The Institute of Law has hosted international scientific conferences: "Current Problems of Justice and Ways to Solve Them" (2015),"Modern Trends in Criminal Science" (2016), "Actual Problems of Justice" (2018, 2019, 2020), and "Actual Problems of Justice: Juvenile Justice" (2021).

===Scientific Research Institute of Economic and Social Issues of Globalization===
The Research Institute of Economic and Social issues of Globalization was founded in 2016. The Faculty of Law, Education, Business and Technology of European University and the institute issue an international peer-reviewed scientific-practical journal "Globalization and Business", where articles are focused on the business and actual problems of innovative and technological processes of Georgia's and other countries' social-economic development under the modern conditions of globalization. The Institute cooperates with Ivane Javakhishvili Tbilisi State University and Saint Andrew the First-Called Georgian University of the Patriarchate of Georgia.

===Medical Research Institute===
Medical Research Institute of European University was founded in 2020 on the basis of the "National Center for Tuberculosis and Lung Diseases" (NCTBLD). 4 scientists are working in the Medical Research Institute, whose director is professor Zaza Avaliani. The institute publishes an international peer-reviewed journal, "Biomedical and Core Clinical Research Practice".

===Andria Apakidze Institute of Archaeology===
Academician Andria Apakidze Institute of Archeology together with the Historical-Archaeological Museum of the European University publishes the scientific-research journal "Archaeology".

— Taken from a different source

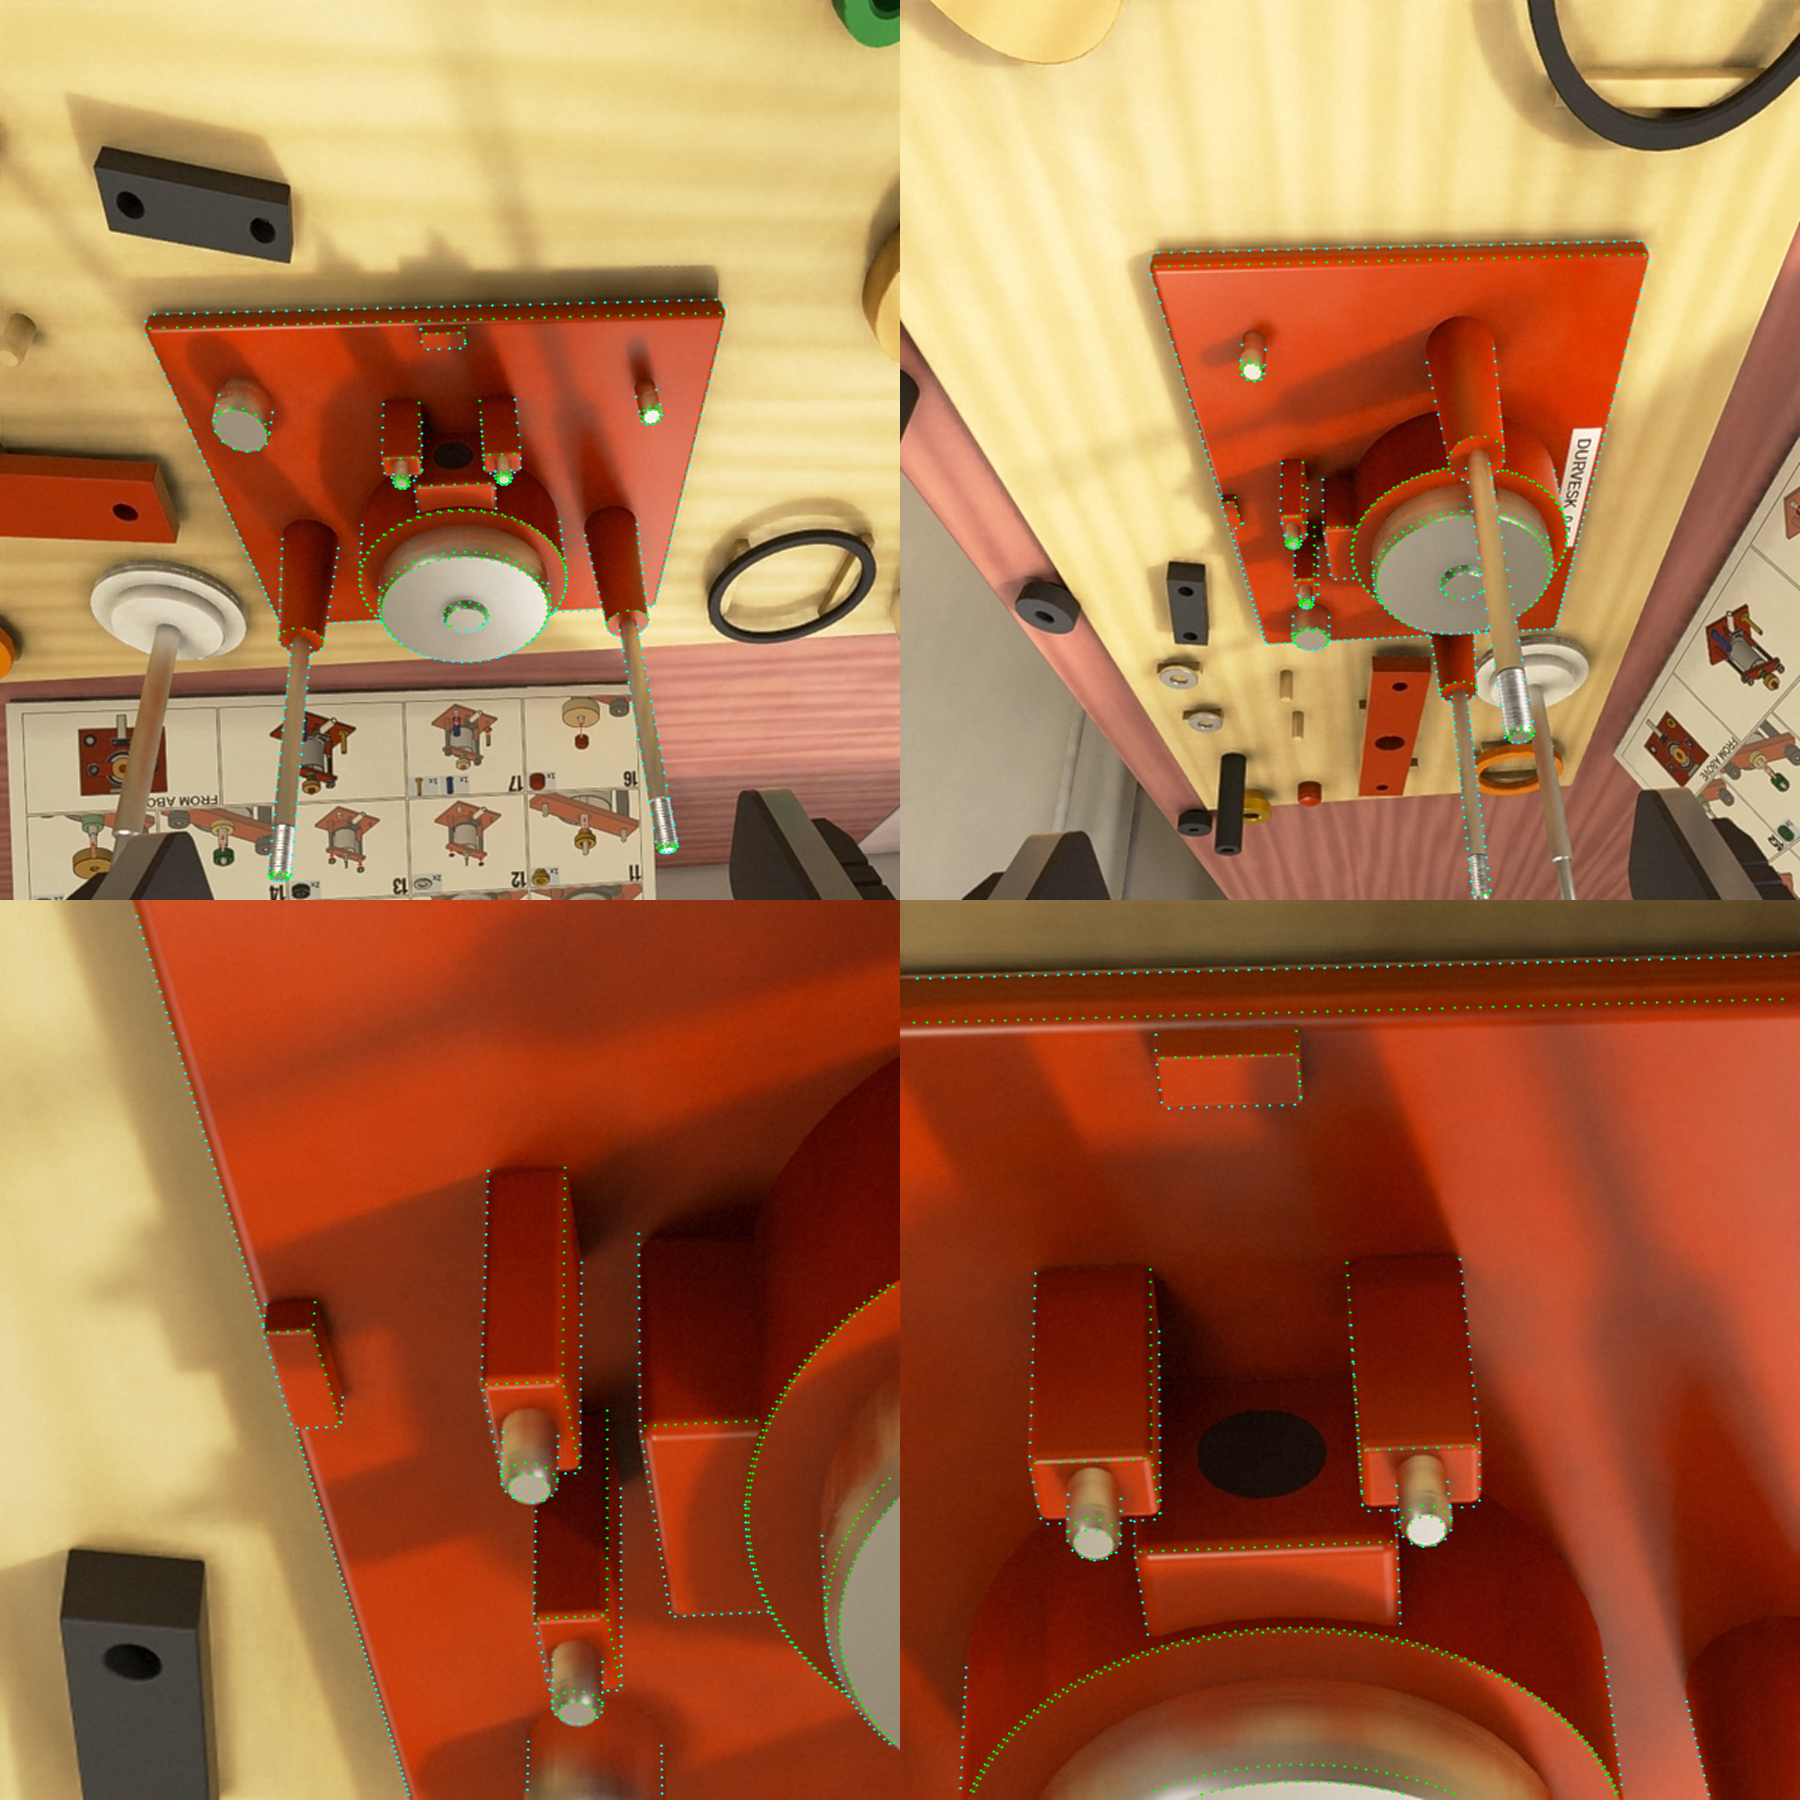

The Historical-Archaeological Museum of the university is responsible to the Rector and the purpose of the museum is to search for, purchase, protect, preserve, restore, conserve, exhibit, and popularize exhibits.

==Academic rankings==
Times Higher Education Impact Rankings ranked the European University 1001+ in the world in 2022. The European University is Georgia's only university listed in the Times Higher Education Impact Rankings 2022.

==Student life==
The European University futsal team was formed in 2016. On students' suggestion, the EU Choreographic Ensemble was founded in 2015. Since its establishment, the ensemble has performed 12 dances featuring contemporary choreographic features. In 2018, the EU girls' volleyball team was founded and in 2019, the EU foreign girls' basketball team was created.